It is an open secret that most of our branded shoes are manufactured in China because of lower labor costs. However, China's position as a global low-cost production hub could change in the future as the nation faces inflationary wage pressures. Footwear and apparel brands like Nike (NYSE:NKE), VF Corp (NYSE:VFC) and Under Armour (NYSE:UAA) are seeking alternative ways of staying cost competitive in light of such trends.
Buy and build
Cost efficiency is not solely an issue of buy versus build--it is about maintaining sufficient flexibility to meet demand. VF Corp has set itself apart from its peers with its supply chain management practices.

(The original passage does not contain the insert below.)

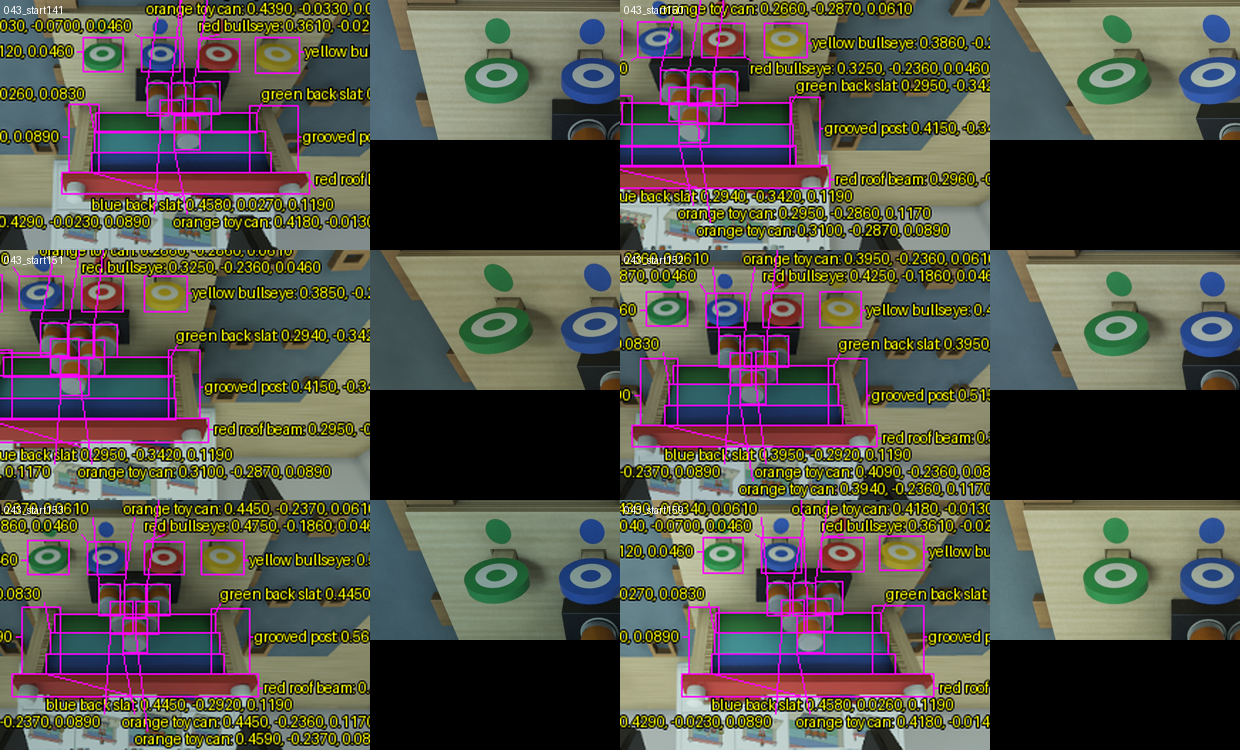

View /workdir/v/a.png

The company utilizes a unique combination of sourcing channels: in-house manufacturing, outsourcing, and a new hybrid called "The Third Way."
VF Corp derives a good balance between in-house manufacturing and third party manufacturing. As of June 2013, it produced about 145 million units internally, which accounted for 30% of its supply, and outsourced the rest. Besides allowing the company to make some of its products cheaper and faster, in-house manufacturing gives VF Corp a stronger bargaining position with its suppliers because the company has inside knowledge of labor and material cost trends.
On the other hand, The Third Way involves third party manufacturers building purpose-built factories for VF Corp, leveraging the company's manufacturing knowledge derived from a century's experience in making jeans and workwear. At its investor day in June 2013, VF Corp mentioned that a factory was currently being built in Bangladesh with assistance and input from its engineers, with a target production of up to 9.5 million units in a few years' time. The Third Way represents the best of both worlds for VF Corp, allowing it to combine its strengths in manufacturing with the flexibility of outsourcing. VF Corp's long term target is for The Third Way to account for two-fifths of its total supply, which should result in further cost savings.
Diversifying beyond China
While China still remains the world's largest supplier of footwear and apparel, not every company depends on the nation equally. Nike is relatively geographically diversified when it comes to sourcing for its products. Independent contract manufacturers from 28 countries across the world supply Nike with its branded apparel. Vietnam (instead of China) is the largest country of origin for Nike branded footwear, accounting for 42% of the product mix in fiscal 2013. In fact, China's share of the Nike branded footwear supply mix has fallen from 36% in fiscal 2008 to 30% in fiscal 2013.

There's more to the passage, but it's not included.